This software publisher's pledge is made exclusively by the [individual] [commercial] software publisher certificate applicant. Issuing authorities and VeriSign shall not be held responsible for the breach of such representations and warranties by the [individual] [commercial] software publisher under any circumstance.

The Authenticode Pledge can't make software signed by Authenticode software publisher's keys secure. What the Pledge actually does is give certification authorities grounds for revoking software publisher certificates that are used to sign code that does not comply with the Pledge's terms. Of course, any such revocation is only likely to occur after signed code has demonstrated that it is dangerous.

22.2.2 Publishing with Authenticode

To publish with Authenticode, you must have two things:

• A program that you wish to sign.

• A copy of the Microsoft Authenticode Software Developer's Kit (SDK). This kit can be freely downloaded from the Microsoft Developer Network (MSDN) Library web site. Because URLs on MSDN change frequently, we will not print it here; you can probably find the development kit by going to http://msdn.microsoft.com/ and searching for the term "Authenticode".

For developers, signing an application program represents an additional step that must be followed to publish a program. Complicating matters, signing a program must be the last thing that is done to a program before it is released, because if you make any changes to the program after it is signed, it will need to be signed again. If you distribute your program as part of a self-extracting installer, you should sign both the program itself and the installer.

22.2.2.1 The Authenticode SDK

The Authenticode SDK consists of eight programs:

MakeCert.exe

Creates keys and certificates that can be used for testing Authenticode. If you do not wish to create your own private key, you can use MakeCert's built-in "test root" which is issued by "Root Agency" to "Joe's-Software-Emporium."

Cert2SPC.exe

Creates a test software publishing certificate (SPC) from one or more X.509 certificates. This test certificate can be used for code signing, but it is not needed, as the certificate created by MakeCert can be used for signing code. When you actually sign code for public distribution, you will use an SPC that you obtain from a certification authority.

SignCode.exe

Signs a program with a certificate and private key that you specify. SignCode can create either "personal" signatures or "commercial" signatures. Internet Explorer will display these signatures differently to convey a different level of trust and authenticity.

ChkTrust.exe

Checks the signature on a file.

MakeCTL.exe

Creates a certificate trust list.

CertMgr.exe

Manages certificates, certificate trust lists, and certificate revocation lists.

SetReg.exe

Sets registry keys that control the certificate verification process.

MakeCat.exe

Creates a combined catalog of files. This allows a user to approve a single dialog box, instead of having a separate dialog box for each signed component. Trust catalogs require Internet Explorer 5 or above.
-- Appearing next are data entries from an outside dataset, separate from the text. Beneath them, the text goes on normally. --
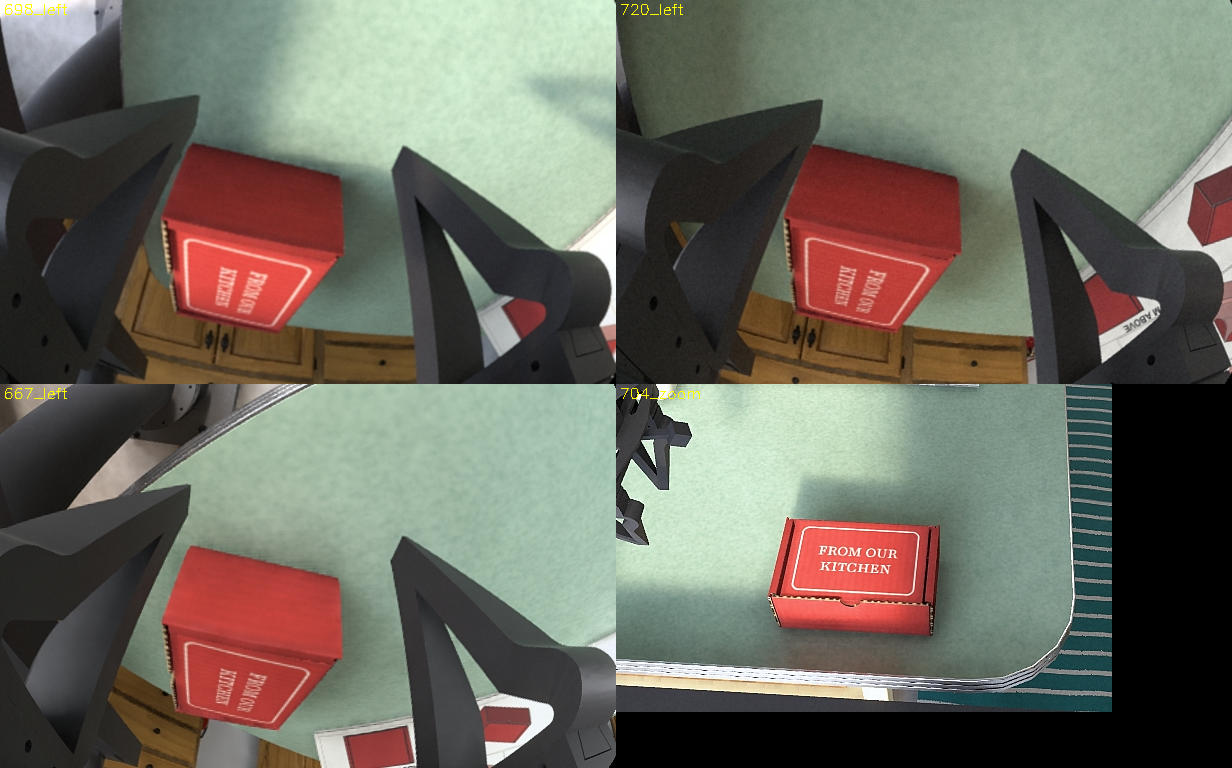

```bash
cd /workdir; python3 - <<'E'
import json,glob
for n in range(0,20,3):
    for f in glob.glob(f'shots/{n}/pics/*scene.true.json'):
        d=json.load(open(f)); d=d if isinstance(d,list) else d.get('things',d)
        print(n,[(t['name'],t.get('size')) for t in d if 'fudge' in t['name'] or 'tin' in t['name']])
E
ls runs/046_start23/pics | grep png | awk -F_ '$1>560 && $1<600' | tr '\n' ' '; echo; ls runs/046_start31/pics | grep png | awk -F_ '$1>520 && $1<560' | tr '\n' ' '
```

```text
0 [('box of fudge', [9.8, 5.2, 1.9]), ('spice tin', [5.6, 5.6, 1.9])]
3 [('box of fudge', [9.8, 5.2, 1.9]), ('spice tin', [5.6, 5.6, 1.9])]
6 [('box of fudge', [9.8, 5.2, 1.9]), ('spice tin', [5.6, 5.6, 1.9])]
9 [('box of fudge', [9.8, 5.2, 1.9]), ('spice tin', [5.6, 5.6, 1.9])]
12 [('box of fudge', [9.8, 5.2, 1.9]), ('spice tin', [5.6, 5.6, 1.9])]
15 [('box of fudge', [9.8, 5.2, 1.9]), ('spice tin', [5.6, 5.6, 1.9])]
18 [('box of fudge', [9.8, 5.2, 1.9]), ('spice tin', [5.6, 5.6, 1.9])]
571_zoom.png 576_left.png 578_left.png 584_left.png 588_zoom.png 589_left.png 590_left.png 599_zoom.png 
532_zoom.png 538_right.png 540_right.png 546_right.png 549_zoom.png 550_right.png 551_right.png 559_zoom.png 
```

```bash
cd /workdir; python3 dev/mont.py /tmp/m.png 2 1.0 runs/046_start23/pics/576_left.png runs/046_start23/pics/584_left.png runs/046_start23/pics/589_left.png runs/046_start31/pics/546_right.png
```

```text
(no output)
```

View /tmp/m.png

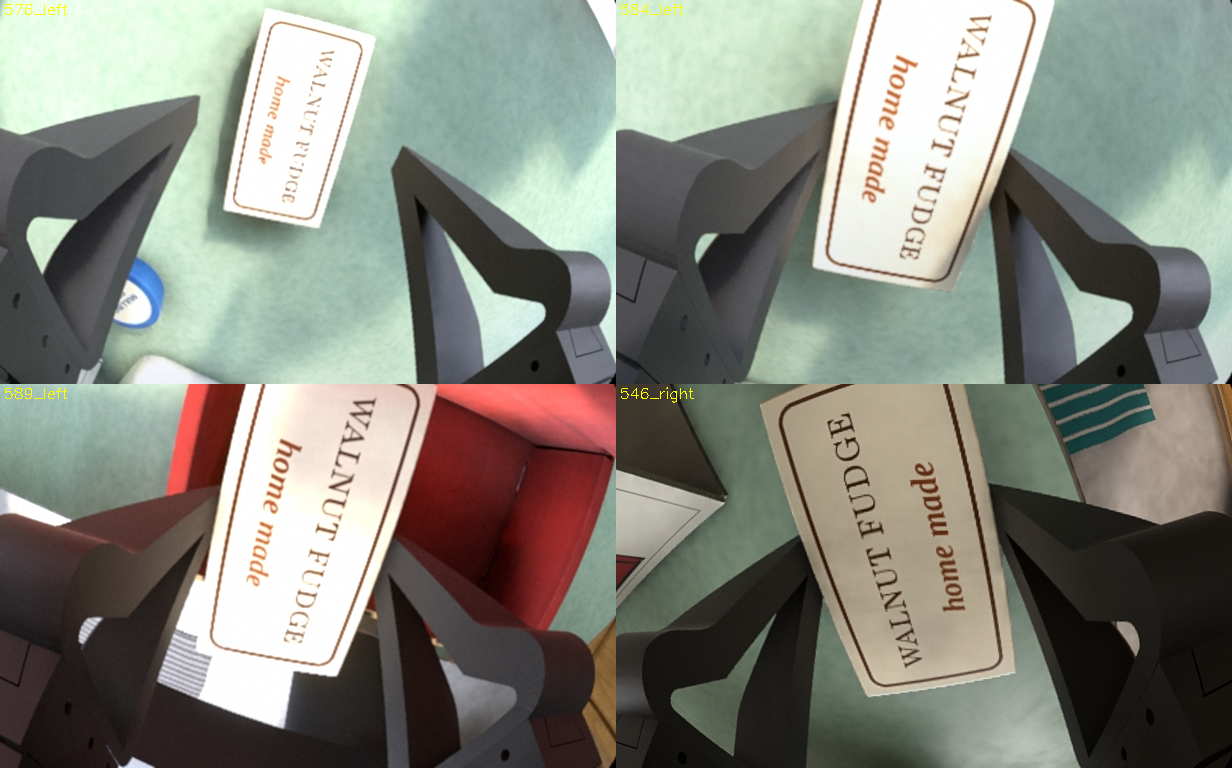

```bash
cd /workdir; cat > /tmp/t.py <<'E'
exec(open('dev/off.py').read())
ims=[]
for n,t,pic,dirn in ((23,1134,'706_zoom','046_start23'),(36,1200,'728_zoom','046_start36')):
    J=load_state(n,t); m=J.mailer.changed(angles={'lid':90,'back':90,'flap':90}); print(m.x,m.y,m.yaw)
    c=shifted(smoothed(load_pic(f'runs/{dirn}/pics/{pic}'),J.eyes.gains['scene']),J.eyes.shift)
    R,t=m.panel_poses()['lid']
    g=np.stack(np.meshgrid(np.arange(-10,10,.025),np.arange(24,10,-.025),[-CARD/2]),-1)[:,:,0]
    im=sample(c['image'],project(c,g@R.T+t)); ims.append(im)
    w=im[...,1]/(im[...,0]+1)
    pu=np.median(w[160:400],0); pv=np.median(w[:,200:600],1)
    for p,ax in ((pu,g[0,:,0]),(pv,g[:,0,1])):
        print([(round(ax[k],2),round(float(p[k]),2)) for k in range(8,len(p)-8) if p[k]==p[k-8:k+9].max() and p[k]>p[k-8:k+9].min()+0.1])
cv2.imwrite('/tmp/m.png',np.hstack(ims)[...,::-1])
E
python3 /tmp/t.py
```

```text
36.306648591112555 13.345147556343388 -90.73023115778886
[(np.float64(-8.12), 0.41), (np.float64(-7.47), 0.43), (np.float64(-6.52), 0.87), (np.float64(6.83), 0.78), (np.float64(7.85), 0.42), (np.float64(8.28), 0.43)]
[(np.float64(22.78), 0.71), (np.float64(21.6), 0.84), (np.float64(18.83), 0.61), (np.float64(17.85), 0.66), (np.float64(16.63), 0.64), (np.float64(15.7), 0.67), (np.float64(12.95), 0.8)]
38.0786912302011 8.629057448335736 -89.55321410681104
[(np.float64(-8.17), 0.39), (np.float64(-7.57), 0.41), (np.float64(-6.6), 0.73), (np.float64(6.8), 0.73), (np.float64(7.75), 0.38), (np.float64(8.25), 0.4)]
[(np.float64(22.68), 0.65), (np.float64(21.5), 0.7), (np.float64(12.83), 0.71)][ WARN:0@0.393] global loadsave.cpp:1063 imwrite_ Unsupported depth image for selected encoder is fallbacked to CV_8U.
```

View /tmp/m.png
The code signing tools can use certificates and keys that are stored either in files or in certificate stores. A certificate store is a service that is provided through the Microsoft Cryptographic API (CAPI). The basic CAPI that ships with Authenticode stores certificates and keys encrypted in the Windows registry. However, other CAPIs can store certificates and keys in smart cards or other high-security devices. Because the Authenticode tools can work directly with certificate stores, they can work with any high-security device that is directly supported by Windows.

In the following examples, we use only certificates and keys that are stored in files.

22.2.2.2 Making the certificate

In this section and those that follow, we will use the MakeCert program to create a test private key and certificate. We will then add the certificate to our program to create a test certificate and use it to sign a test program.

The first step is to create a self-signed certificate for our code signing CA. Let's make Certificate #100 for the Nitroba Code Signing Authority that is good for 20 years (240 months):

C:\hello>makecert -r -n "CN=Nitroba Code Signing Authority" -sv nitroba.pvk -ss  NitrobaStore Nitroba.cer -m 240 -# 100

When you run this program, MakeCert.exe will bring up a window asking you for a password to protect the private key (Figure 22-2).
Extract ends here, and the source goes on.